Grouped to construct narrative themes, 30 photographs weave together stories from her childhood and family history, dreams, and exploration. Together they recount the baggage, magic, and naivet√© of growing up, as well as the indistinct boundary between objective reality and the fictional qualities of the subjective perspective. In this gray area Lilly explores the occult, relishing in her ability to gain the audience’s confidence and exercising her artistic freedom to play with the distinction between trust and truth. Lilly depicts a world with family ghosts and skeletons, where dreams and visions with varying degrees of whimsy and terror have manifested in real life. Within this landscape, the artist shares how the inescapable murkiness can look when stories of the past continue to inform one’s self.

Beth Lilly, Prison Visit, 2011, archival pigment print 17 x 22 inches. Image courtesy Hagedorn Foundation Gallery.

The images stage, reenact, and rehearse memories dredged from Lilly’s imagination, confronting the viewer with the extent of their authenticity. Each photograph challenges the limitation of time, jumbling the historical nature of the story with the contemporary image. Disrupting the conventional narrative, Lilly visualizes the same characters in her stories with different models. Despite the discrepancies, viewers are encouraged to trust that the stories are true, even if the documentation is not real. The inextricable connection between the image and text bounds the artist and audience in a relationship that more closely approximates the intimacy created between narrator and reader. Based on the camera’s placement to capture each scene, a viewer can oscillate between being inside and outside of Lilly’s immersive yet fabricated fish bowl, moving between first- and third-person accounts.

While the work in the show is unafraid to move freely through time and perspective, the organization of the exhibition perhaps adheres too much to logic. By applying the title above the “beginning” of each series, the gallery text attempts too much control over how visitors should move through the space, instead of reveling in the freedom to swim around in the artist’s psyche.

Beth Lilly, Escaped Convicts, 2011, archival pigment print, 17 x 22 inches. Image courtesy Hagedorn Foundation Gallery.
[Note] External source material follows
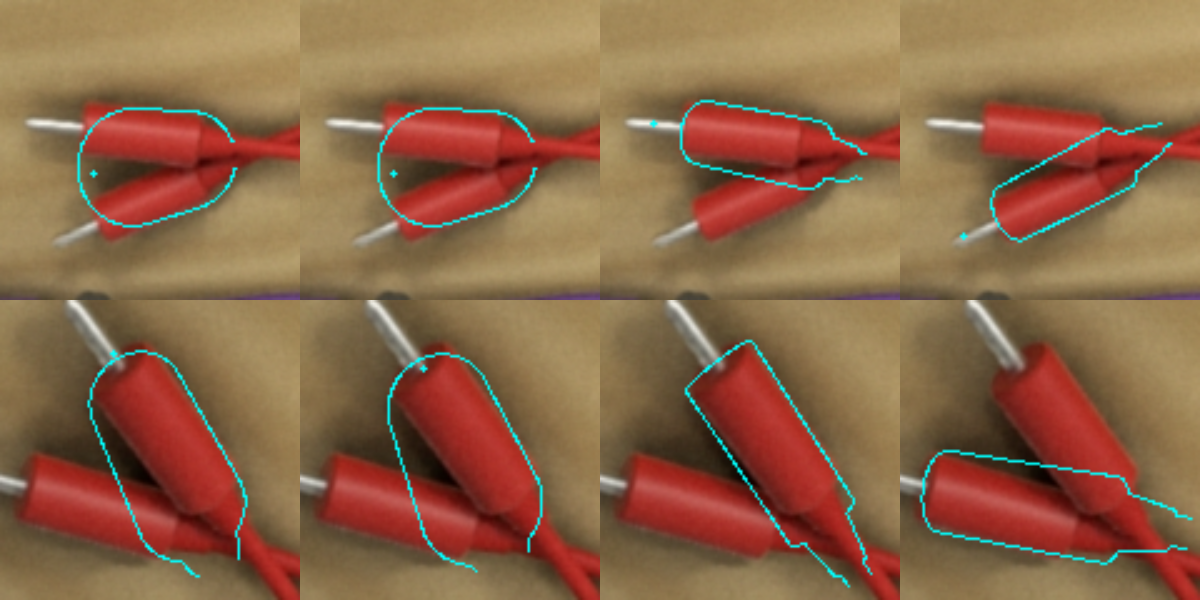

The series Escaped Convicts exemplifies the unique interpretations afforded with hindsight, and its ability to jump through time. In the series, the artist describes her brother’s crime and imprisonment as well as a later encounter with escaped convicts posing as hitchhikers. The orange boots at center of the narrative generate complex yet distinct emotions when reversing or fast-forwarding through her memories. Demonstrating more accurately the way we sift through the past, the same series opens to endless interpretations depending on how a story unfolds. It is here that we find the hand-scribbled note mentioned at the beginning of this article, reminding us that stories are not static but malleable forms.

Throughout the exhibition, Lilly asks to be considered a reliable narrator. With her title’s assertion that “every single one of these stories is true,” the accounts collectively reflect the beauty, mystery, and messiness of life. By mining various components of her past, the exhibition also encourages us as viewers to reflect upon the construction of our own narratives.